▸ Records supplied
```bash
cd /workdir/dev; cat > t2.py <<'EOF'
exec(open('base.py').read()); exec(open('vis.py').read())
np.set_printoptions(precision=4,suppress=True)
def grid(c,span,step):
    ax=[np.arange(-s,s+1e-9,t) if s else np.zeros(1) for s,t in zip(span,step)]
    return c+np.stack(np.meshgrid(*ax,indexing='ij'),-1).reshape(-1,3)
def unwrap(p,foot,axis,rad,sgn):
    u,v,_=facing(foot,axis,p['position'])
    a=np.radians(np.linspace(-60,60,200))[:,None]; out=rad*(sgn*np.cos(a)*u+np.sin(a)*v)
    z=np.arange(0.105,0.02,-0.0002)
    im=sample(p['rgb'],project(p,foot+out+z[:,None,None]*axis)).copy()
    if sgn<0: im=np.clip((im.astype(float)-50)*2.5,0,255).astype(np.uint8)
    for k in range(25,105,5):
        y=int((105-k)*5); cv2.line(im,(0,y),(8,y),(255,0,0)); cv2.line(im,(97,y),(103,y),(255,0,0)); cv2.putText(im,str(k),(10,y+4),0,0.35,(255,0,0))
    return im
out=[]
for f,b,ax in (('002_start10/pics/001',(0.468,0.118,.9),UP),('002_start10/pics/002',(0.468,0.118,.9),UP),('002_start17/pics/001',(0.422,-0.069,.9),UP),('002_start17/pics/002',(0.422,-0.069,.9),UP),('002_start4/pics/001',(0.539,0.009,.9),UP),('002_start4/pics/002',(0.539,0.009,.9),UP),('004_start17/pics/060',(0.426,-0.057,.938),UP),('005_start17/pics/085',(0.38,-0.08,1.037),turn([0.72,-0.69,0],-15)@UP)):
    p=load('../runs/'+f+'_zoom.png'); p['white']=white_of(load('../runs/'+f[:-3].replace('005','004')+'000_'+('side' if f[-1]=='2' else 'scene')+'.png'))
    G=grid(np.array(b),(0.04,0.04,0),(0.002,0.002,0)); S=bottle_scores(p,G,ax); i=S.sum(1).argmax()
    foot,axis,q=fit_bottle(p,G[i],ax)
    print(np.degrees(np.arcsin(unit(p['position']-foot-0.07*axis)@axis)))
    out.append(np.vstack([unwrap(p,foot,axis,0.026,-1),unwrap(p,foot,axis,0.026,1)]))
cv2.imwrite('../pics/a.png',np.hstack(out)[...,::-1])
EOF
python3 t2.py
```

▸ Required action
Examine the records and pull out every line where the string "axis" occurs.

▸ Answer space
def unwrap(p,foot,axis,rad,sgn):
    u,v,_=facing(foot,axis,p['position'])
    im=sample(p['rgb'],project(p,foot+out+z[:,None,None]*axis)).copy()
    foot,axis,q=fit_bottle(p,G[i],ax)
    print(np.degrees(np.arcsin(unit(p['position']-foot-0.07*axis)@axis)))
    out.append(np.vstack([unwrap(p,foot,axis,0.026,-1),unwrap(p,foot,axis,0.026,1)]))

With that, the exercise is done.